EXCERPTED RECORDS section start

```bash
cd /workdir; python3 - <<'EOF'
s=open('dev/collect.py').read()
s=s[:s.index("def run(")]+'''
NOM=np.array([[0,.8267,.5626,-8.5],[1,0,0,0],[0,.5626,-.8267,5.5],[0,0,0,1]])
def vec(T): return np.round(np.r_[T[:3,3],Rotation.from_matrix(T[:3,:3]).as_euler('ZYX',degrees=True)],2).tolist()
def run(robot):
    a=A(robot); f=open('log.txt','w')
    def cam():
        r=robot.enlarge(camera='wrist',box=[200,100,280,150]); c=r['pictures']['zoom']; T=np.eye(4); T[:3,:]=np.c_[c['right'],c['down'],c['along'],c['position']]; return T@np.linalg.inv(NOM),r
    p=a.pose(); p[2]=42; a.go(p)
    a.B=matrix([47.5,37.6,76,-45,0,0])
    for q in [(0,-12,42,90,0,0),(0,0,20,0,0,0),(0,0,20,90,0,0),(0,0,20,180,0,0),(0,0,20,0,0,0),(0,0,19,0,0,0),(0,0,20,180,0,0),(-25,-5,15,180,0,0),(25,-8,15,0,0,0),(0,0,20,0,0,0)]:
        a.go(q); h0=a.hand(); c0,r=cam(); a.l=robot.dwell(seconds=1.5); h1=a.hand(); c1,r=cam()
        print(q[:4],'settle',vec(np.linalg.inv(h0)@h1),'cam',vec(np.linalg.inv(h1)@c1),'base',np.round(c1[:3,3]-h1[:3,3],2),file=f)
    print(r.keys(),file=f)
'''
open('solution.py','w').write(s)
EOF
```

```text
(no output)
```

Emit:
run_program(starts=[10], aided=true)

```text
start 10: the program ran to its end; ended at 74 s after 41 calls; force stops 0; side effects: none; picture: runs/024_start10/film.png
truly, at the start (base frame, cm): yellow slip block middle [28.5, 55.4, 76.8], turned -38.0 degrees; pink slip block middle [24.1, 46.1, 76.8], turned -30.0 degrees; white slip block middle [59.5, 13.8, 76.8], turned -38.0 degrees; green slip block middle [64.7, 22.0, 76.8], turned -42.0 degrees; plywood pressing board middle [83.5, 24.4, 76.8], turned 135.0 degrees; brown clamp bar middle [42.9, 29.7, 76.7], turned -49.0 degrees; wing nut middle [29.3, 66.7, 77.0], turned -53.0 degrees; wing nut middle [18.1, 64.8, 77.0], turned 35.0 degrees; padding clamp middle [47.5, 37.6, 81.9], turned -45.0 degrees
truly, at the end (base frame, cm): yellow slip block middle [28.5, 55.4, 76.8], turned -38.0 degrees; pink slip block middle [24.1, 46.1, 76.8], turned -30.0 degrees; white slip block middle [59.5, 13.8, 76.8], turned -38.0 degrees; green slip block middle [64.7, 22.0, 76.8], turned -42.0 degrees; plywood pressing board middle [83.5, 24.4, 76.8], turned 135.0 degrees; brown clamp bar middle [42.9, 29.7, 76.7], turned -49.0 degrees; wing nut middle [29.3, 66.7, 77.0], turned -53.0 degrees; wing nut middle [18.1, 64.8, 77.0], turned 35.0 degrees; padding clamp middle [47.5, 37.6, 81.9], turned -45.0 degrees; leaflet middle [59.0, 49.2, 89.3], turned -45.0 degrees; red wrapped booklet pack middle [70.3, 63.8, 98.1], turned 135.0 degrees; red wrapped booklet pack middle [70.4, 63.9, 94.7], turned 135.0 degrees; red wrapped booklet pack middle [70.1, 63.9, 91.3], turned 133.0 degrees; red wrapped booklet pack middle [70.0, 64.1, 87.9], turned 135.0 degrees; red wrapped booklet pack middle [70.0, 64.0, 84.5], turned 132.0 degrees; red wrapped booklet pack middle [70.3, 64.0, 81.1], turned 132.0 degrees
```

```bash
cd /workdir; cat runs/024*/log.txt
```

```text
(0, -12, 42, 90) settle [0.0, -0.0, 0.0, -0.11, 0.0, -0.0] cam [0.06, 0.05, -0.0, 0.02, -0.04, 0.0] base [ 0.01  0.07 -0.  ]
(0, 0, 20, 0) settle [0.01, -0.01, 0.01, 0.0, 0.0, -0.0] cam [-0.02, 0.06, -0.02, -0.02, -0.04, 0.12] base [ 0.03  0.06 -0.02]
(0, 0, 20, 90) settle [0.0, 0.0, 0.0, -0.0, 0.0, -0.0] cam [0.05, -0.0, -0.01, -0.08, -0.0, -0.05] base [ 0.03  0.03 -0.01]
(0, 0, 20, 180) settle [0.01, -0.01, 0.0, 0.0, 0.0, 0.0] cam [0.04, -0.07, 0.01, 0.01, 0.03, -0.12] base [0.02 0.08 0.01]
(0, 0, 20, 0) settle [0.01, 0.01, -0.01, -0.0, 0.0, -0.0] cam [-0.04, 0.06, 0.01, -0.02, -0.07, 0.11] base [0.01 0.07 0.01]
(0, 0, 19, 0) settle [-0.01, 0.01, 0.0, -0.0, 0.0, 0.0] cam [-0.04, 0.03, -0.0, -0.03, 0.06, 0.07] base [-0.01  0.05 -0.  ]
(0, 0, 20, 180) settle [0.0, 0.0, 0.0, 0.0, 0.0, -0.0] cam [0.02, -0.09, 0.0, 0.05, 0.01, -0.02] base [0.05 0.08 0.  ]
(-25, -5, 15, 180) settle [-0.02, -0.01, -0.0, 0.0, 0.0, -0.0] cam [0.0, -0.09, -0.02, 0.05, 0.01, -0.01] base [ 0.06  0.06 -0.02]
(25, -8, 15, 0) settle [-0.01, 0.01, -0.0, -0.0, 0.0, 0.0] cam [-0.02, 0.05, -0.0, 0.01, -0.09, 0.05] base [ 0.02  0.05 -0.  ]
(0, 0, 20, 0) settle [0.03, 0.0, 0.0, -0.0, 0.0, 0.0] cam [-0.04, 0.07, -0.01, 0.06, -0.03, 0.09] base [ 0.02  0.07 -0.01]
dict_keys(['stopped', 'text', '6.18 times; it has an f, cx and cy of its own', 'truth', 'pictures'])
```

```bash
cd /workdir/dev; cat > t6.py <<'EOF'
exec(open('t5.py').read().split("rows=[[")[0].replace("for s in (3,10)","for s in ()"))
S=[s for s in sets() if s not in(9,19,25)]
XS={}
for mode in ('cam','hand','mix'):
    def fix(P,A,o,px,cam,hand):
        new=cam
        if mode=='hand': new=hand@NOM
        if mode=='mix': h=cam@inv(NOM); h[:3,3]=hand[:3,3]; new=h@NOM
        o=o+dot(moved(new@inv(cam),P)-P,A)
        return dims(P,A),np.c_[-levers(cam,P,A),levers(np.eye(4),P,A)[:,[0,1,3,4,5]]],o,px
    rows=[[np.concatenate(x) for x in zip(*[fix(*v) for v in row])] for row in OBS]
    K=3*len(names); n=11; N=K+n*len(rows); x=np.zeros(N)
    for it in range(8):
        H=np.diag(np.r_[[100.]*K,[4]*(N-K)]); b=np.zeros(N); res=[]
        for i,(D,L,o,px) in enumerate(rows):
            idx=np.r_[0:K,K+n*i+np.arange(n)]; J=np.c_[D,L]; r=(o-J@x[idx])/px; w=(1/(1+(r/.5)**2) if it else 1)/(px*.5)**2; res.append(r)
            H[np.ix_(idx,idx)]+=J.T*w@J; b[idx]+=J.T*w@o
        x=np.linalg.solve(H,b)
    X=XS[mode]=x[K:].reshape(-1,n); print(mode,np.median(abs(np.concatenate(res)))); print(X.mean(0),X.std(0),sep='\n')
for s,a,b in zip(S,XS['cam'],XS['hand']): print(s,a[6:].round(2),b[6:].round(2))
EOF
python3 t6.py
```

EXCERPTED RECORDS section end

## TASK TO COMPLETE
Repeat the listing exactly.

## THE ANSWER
```bash
cd /workdir; python3 - <<'EOF'
s=open('dev/collect.py').read()
s=s[:s.index("def run(")]+'''
NOM=np.array([[0,.8267,.5626,-8.5],[1,0,0,0],[0,.5626,-.8267,5.5],[0,0,0,1]])
def vec(T): return np.round(np.r_[T[:3,3],Rotation.from_matrix(T[:3,:3]).as_euler('ZYX',degrees=True)],2).tolist()
def run(robot):
    a=A(robot); f=open('log.txt','w')
    def cam():
        r=robot.enlarge(camera='wrist',box=[200,100,280,150]); c=r['pictures']['zoom']; T=np.eye(4); T[:3,:]=np.c_[c['right'],c['down'],c['along'],c['position']]; return T@np.linalg.inv(NOM),r
    p=a.pose(); p[2]=42; a.go(p)
    a.B=matrix([47.5,37.6,76,-45,0,0])
    for q in [(0,-12,42,90,0,0),(0,0,20,0,0,0),(0,0,20,90,0,0),(0,0,20,180,0,0),(0,0,20,0,0,0),(0,0,19,0,0,0),(0,0,20,180,0,0),(-25,-5,15,180,0,0),(25,-8,15,0,0,0),(0,0,20,0,0,0)]:
        a.go(q); h0=a.hand(); c0,r=cam(); a.l=robot.dwell(seconds=1.5); h1=a.hand(); c1,r=cam()
        print(q[:4],'settle',vec(np.linalg.inv(h0)@h1),'cam',vec(np.linalg.inv(h1)@c1),'base',np.round(c1[:3,3]-h1[:3,3],2),file=f)
    print(r.keys(),file=f)
'''
open('solution.py','w').write(s)
EOF
```

```text
(no output)
```

Emit:
run_program(starts=[10], aided=true)

```text
start 10: the program ran to its end; ended at 74 s after 41 calls; force stops 0; side effects: none; picture: runs/024_start10/film.png
truly, at the start (base frame, cm): yellow slip block middle [28.5, 55.4, 76.8], turned -38.0 degrees; pink slip block middle [24.1, 46.1, 76.8], turned -30.0 degrees; white slip block middle [59.5, 13.8, 76.8], turned -38.0 degrees; green slip block middle [64.7, 22.0, 76.8], turned -42.0 degrees; plywood pressing board middle [83.5, 24.4, 76.8], turned 135.0 degrees; brown clamp bar middle [42.9, 29.7, 76.7], turned -49.0 degrees; wing nut middle [29.3, 66.7, 77.0], turned -53.0 degrees; wing nut middle [18.1, 64.8, 77.0], turned 35.0 degrees; padding clamp middle [47.5, 37.6, 81.9], turned -45.0 degrees
truly, at the end (base frame, cm): yellow slip block middle [28.5, 55.4, 76.8], turned -38.0 degrees; pink slip block middle [24.1, 46.1, 76.8], turned -30.0 degrees; white slip block middle [59.5, 13.8, 76.8], turned -38.0 degrees; green slip block middle [64.7, 22.0, 76.8], turned -42.0 degrees; plywood pressing board middle [83.5, 24.4, 76.8], turned 135.0 degrees; brown clamp bar middle [42.9, 29.7, 76.7], turned -49.0 degrees; wing nut middle [29.3, 66.7, 77.0], turned -53.0 degrees; wing nut middle [18.1, 64.8, 77.0], turned 35.0 degrees; padding clamp middle [47.5, 37.6, 81.9], turned -45.0 degrees; leaflet middle [59.0, 49.2, 89.3], turned -45.0 degrees; red wrapped booklet pack middle [70.3, 63.8, 98.1], turned 135.0 degrees; red wrapped booklet pack middle [70.4, 63.9, 94.7], turned 135.0 degrees; red wrapped booklet pack middle [70.1, 63.9, 91.3], turned 133.0 degrees; red wrapped booklet pack middle [70.0, 64.1, 87.9], turned 135.0 degrees; red wrapped booklet pack middle [70.0, 64.0, 84.5], turned 132.0 degrees; red wrapped booklet pack middle [70.3, 64.0, 81.1], turned 132.0 degrees
```

```bash
cd /workdir; cat runs/024*/log.txt
```

```text
(0, -12, 42, 90) settle [0.0, -0.0, 0.0, -0.11, 0.0, -0.0] cam [0.06, 0.05, -0.0, 0.02, -0.04, 0.0] base [ 0.01  0.07 -0.  ]
(0, 0, 20, 0) settle [0.01, -0.01, 0.01, 0.0, 0.0, -0.0] cam [-0.02, 0.06, -0.02, -0.02, -0.04, 0.12] base [ 0.03  0.06 -0.02]
(0, 0, 20, 90) settle [0.0, 0.0, 0.0, -0.0, 0.0, -0.0] cam [0.05, -0.0, -0.01, -0.08, -0.0, -0.05] base [ 0.03  0.03 -0.01]
(0, 0, 20, 180) settle [0.01, -0.01, 0.0, 0.0, 0.0, 0.0] cam [0.04, -0.07, 0.01, 0.01, 0.03, -0.12] base [0.02 0.08 0.01]
(0, 0, 20, 0) settle [0.01, 0.01, -0.01, -0.0, 0.0, -0.0] cam [-0.04, 0.06, 0.01, -0.02, -0.07, 0.11] base [0.01 0.07 0.01]
(0, 0, 19, 0) settle [-0.01, 0.01, 0.0, -0.0, 0.0, 0.0] cam [-0.04, 0.03, -0.0, -0.03, 0.06, 0.07] base [-0.01  0.05 -0.  ]
(0, 0, 20, 180) settle [0.0, 0.0, 0.0, 0.0, 0.0, -0.0] cam [0.02, -0.09, 0.0, 0.05, 0.01, -0.02] base [0.05 0.08 0.  ]
(-25, -5, 15, 180) settle [-0.02, -0.01, -0.0, 0.0, 0.0, -0.0] cam [0.0, -0.09, -0.02, 0.05, 0.01, -0.01] base [ 0.06  0.06 -0.02]
(25, -8, 15, 0) settle [-0.01, 0.01, -0.0, -0.0, 0.0, 0.0] cam [-0.02, 0.05, -0.0, 0.01, -0.09, 0.05] base [ 0.02  0.05 -0.  ]
(0, 0, 20, 0) settle [0.03, 0.0, 0.0, -0.0, 0.0, 0.0] cam [-0.04, 0.07, -0.01, 0.06, -0.03, 0.09] base [ 0.02  0.07 -0.01]
dict_keys(['stopped', 'text', '6.18 times; it has an f, cx and cy of its own', 'truth', 'pictures'])
```

```bash
cd /workdir/dev; cat > t6.py <<'EOF'
exec(open('t5.py').read().split("rows=[[")[0].replace("for s in (3,10)","for s in ()"))
S=[s for s in sets() if s not in(9,19,25)]
XS={}
for mode in ('cam','hand','mix'):
    def fix(P,A,o,px,cam,hand):
        new=cam
        if mode=='hand': new=hand@NOM
        if mode=='mix': h=cam@inv(NOM); h[:3,3]=hand[:3,3]; new=h@NOM
        o=o+dot(moved(new@inv(cam),P)-P,A)
        return dims(P,A),np.c_[-levers(cam,P,A),levers(np.eye(4),P,A)[:,[0,1,3,4,5]]],o,px
    rows=[[np.concatenate(x) for x in zip(*[fix(*v) for v in row])] for row in OBS]
    K=3*len(names); n=11; N=K+n*len(rows); x=np.zeros(N)
    for it in range(8):
        H=np.diag(np.r_[[100.]*K,[4]*(N-K)]); b=np.zeros(N); res=[]
        for i,(D,L,o,px) in enumerate(rows):
            idx=np.r_[0:K,K+n*i+np.arange(n)]; J=np.c_[D,L]; r=(o-J@x[idx])/px; w=(1/(1+(r/.5)**2) if it else 1)/(px*.5)**2; res.append(r)
            H[np.ix_(idx,idx)]+=J.T*w@J; b[idx]+=J.T*w@o
        x=np.linalg.solve(H,b)
    X=XS[mode]=x[K:].reshape(-1,n); print(mode,np.median(abs(np.concatenate(res)))); print(X.mean(0),X.std(0),sep='\n')
for s,a,b in zip(S,XS['cam'],XS['hand']): print(s,a[6:].round(2),b[6:].round(2))
EOF
python3 t6.py
```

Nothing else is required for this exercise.